Durante los tiempos post-apostólicos, la fe en la resurrección se basa en la predicación y en los sacramentos de la Iglesia, que atestiguan y hacen presente y visible a Cristo resucitado. La Iglesia primitiva recibe y transmite este testimonio de fe, que expresa a través de los himnos, las fórmulas de fe, las fórmulas kerigmáticas y narrativas. Estos testimonios tienen tres elementos fundamentales: “se apareció”, “según las escrituras” y “al tercer día”. La Iglesia, al proclamar la resurrección, anuncia también su significado para nosotros como esperanza de vida futura (I Pe 1,39), como liberación total del pecado (I Cor 15,3.17; Rom 4,25; Lc 24,47; Hch 10,43). La resurrección, pues, es la realización en la existencia del mensaje de liberación global que Jesús proclamó y prometió. Es la nueva humanidad, el nuevo Adán “en que todos somos vivificados” (I Cor 15, 22).

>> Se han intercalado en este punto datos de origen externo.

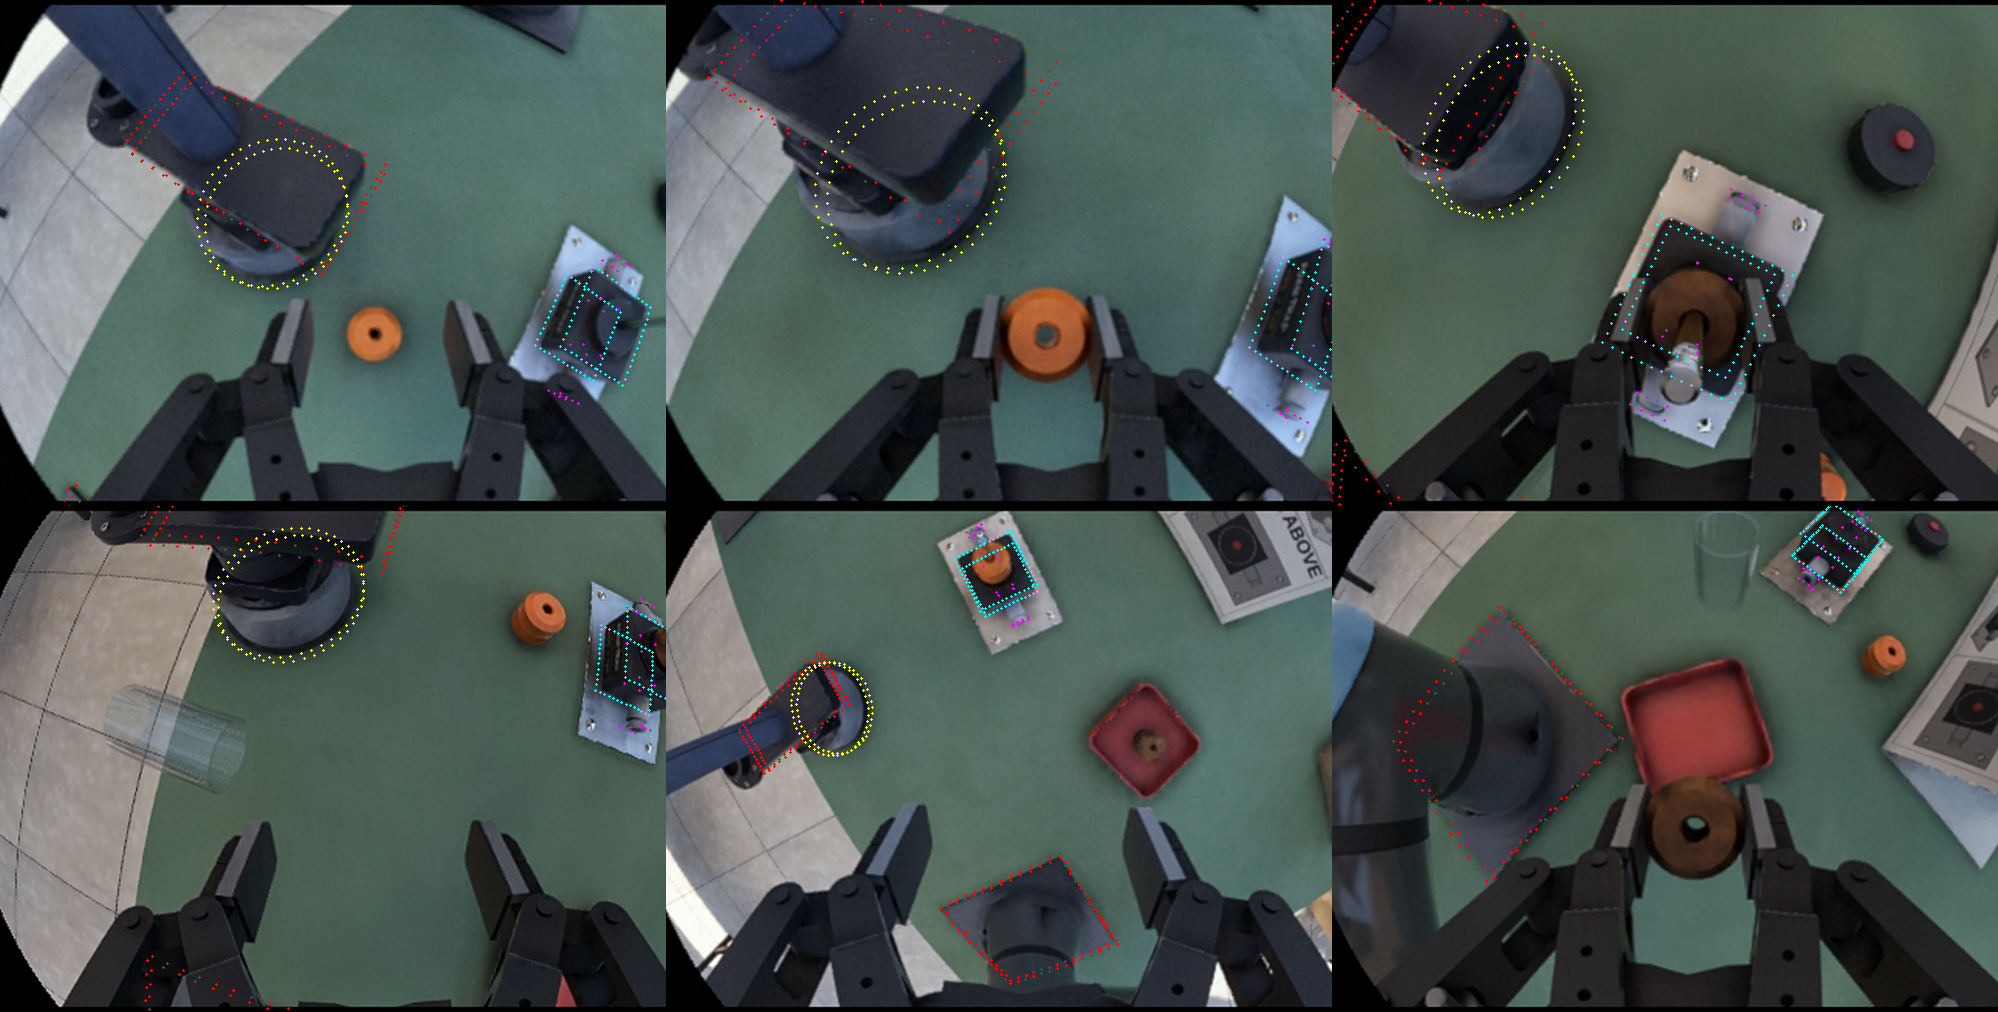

En cuanto a nosotros, a menudo nos preguntamos cómo resucitaremos: ¿en espíritu?, ¿con nuestro cuerpo? En los textos neotestamentarios vemos que la resurrección se expresó en las categorías semíticas de carne-cuerpo-espíritu, y no en las griegas de cuerpo y carne. “El cuerpo espíritu resucitado” de Pablo significa que la personalidad humana, a partir de la resurrección, es total apertura de comunicación con Dios, con los demás y con el mundo. El “cuerpo carne” sometido al pecado por medio de la resurrección es totalmente liberado y convertido en cuerpo espíritu. La verdadera liberación no consiste en el abandono del cuerpo. La expresión de Pablo quiere decir que, gracias a la resurrección, el hombre entero ha quedado radicalmente lleno de la realidad divina y liberado de sus alienaciones. El hombre no ha abandonado su estatus antropológico, sino que ha sido totalmente liberado y penetrado por la realidad divina. La resurrección se define, entonces, como la escatologización de la realidad humana, en cuanto totalidad cuerpo-alma en el Reino de Dios.

Frente a otras ideas de la resurrección, como las budistas o hinduistas, nuestra fe habla de una salvación del hombre entero —el cuerpo y el alma—, de la comunidad humana —no de individuos asilados—, y de la entera realidad: a una humanidad resucitada, corresponde un mundo transfigurado.
Ante nuestro asombro resuena la misma pregunta que oyen las tres mujeres cuando entran al sepulcro y ven que está vacío: ¿Por qué buscáis entre los muertos al que está vivo? (Lc 24,5).